Friday, April 25, 2014

V - Vauban

Sébastien Le Prestre, Seigneur de Vauban, known as “Vauban,” and born in 1633 was, quote from “a Marshal of France and the foremost military engineer of his age, famed for his skill in both designing fortifications and breaking through them. He also advised Louis XIV on how to consolidate France's borders, to make them more defensible.”
Why is this interesting? On a visit once, to Bordeaux, having the day to myself, I did a “touristy” thing and looked at a few different tours of the vineyards of the Médoc, the Bordeaux wine country peninsula that protects Bordeaux and the mouth of the Gironde River. When I first met my husband, I started to fall for him among the fort ruins called Citadelle de Blaye, set on the banks of the Gironde River (It features in my novel Evangeline’s Miracle, yes, tacky plug I know but oh well!), located in the southern part of the Medoc. Obviously I have a soft spot for the place where my husband wooed me and this “new” tour would encompass three forts built or restored by Vauban (and three vineyards), one (the most famous) of which was Blaye, where we would have lunch. Blaye determined which tour I settled on.
The tour visited three or four vineyards, each with tastings and “Lectures,” but I was more interested in the three forts built by Vauban, Blaye, Fort Paté, and Cussac-Fort-Médoc. We couldn’t actually visit Fort Paté because it is privately owned, but we took the ferry across the Gironde from Fort Médoc to Blaye and in passing the Isle Paté, we were able to see it from afar. The day was full of adventure, history and good wine and food, and better than I anticipated. I would certainly do it again. If you care to do a tour of the wine regions near Bordeaux, the tourist office in Bordeaux is a great place to begin because they show you all the different tours available. (If I could remember the name of the tour/tour company I took I would link it here, but I don’t remember!
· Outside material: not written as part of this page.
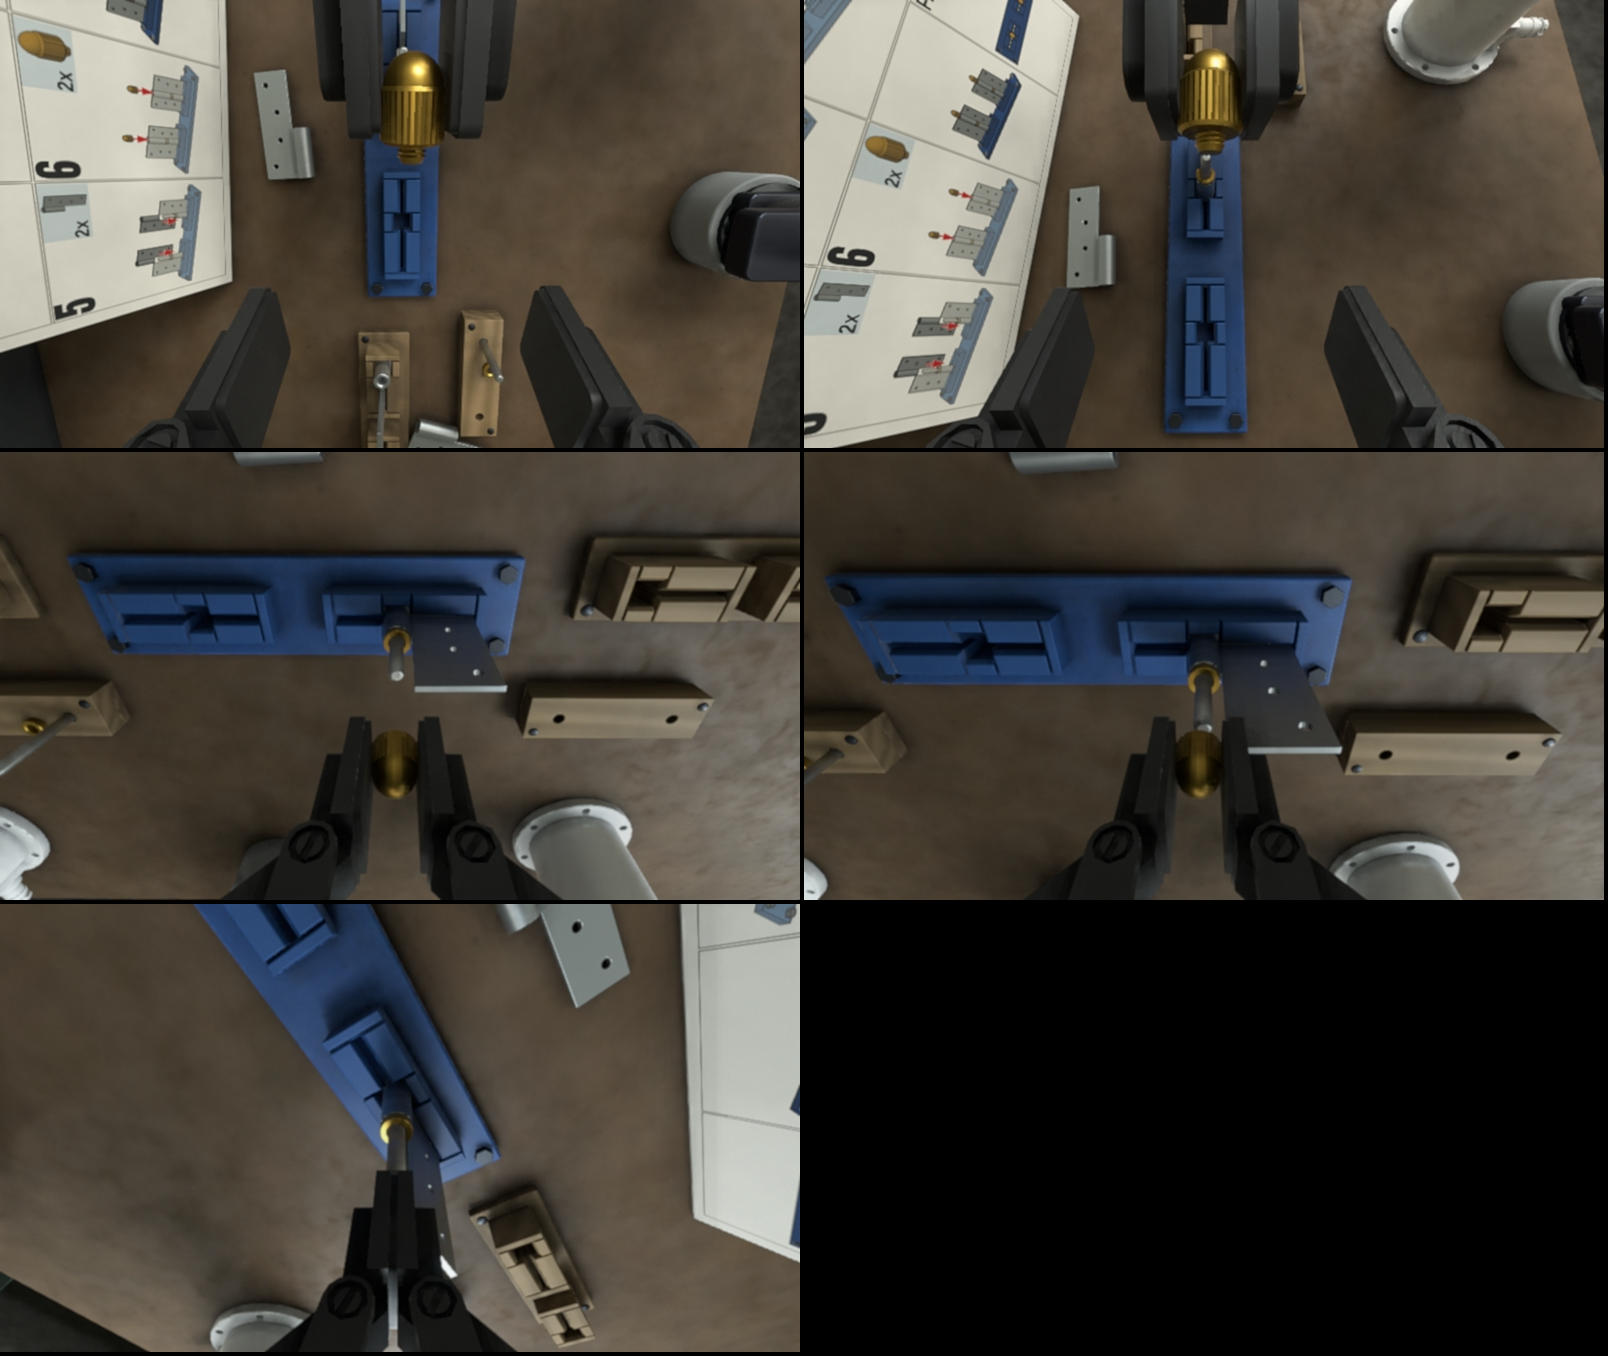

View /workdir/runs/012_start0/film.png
All I know is that it was a new tour in 2009.)

Fort Paté entrance

Fort Paté inside from the river looking landward

Where the garrison marched and kept watch on the river

The entrance to the munitions building, with the great door hook still in place

The munitions building

Inside the main building

Once on the river, these small (tiny!) fishing huts on stilts lined the banks of the Gironde.

A colorful boat going by us with Fort Medoc in the back.

The island of Pate. This is all you can see as the ferry goes by...

Our van on the ferry

The walls of the Citadelle de Blaye.

The entrance bridge over the moat surrounding the citadelle.

A tunnel leading to the living areas within the walls.

I could love to live here...
The view from our restaurant. A small vineyard within the walls of the citadelle looking over the modern city of Blaye.

A former gate between the citadelle and the city.

A view of the walls of the citadelle
Giving you some information about Blaye.

These are the oldest of the ruins within the citadelle and called La basilique Saint-Romain. This is where I first began to fall for my future mate. I'm glad they haven't closed these off because they are some of the more picturesque parts of the fort. These date back to the 4th century...

The photo I took of my future husband on the ruins in 1982... You can't walk on them now!


  1. Oh those are amazing. Love that last pic of the future hubby. That's so special!

    Happy A to Z-ing!
    herding cats & burning soup.

  2. Who wouldn't fall in love here?
    Wendy at Jollett Etc.

  3. That would be a really cool tour to take.
    I remember climbing on some ruins in Wales when I lived there years ago. I'm sure it's not allowed now.

  4. Hi Lisa,

    The place that your husband wooed you. That does make it an even more precious place. Fort Paté looks a sturdy place considering it's made of paté :)

    Ah and a nice photo of the ruins and of course, your future husband.

    May you and your loved ones have a most peaceful weekend, Lisa.

    Gary :)

  5. bravo pour ces ballades si bien illustrées!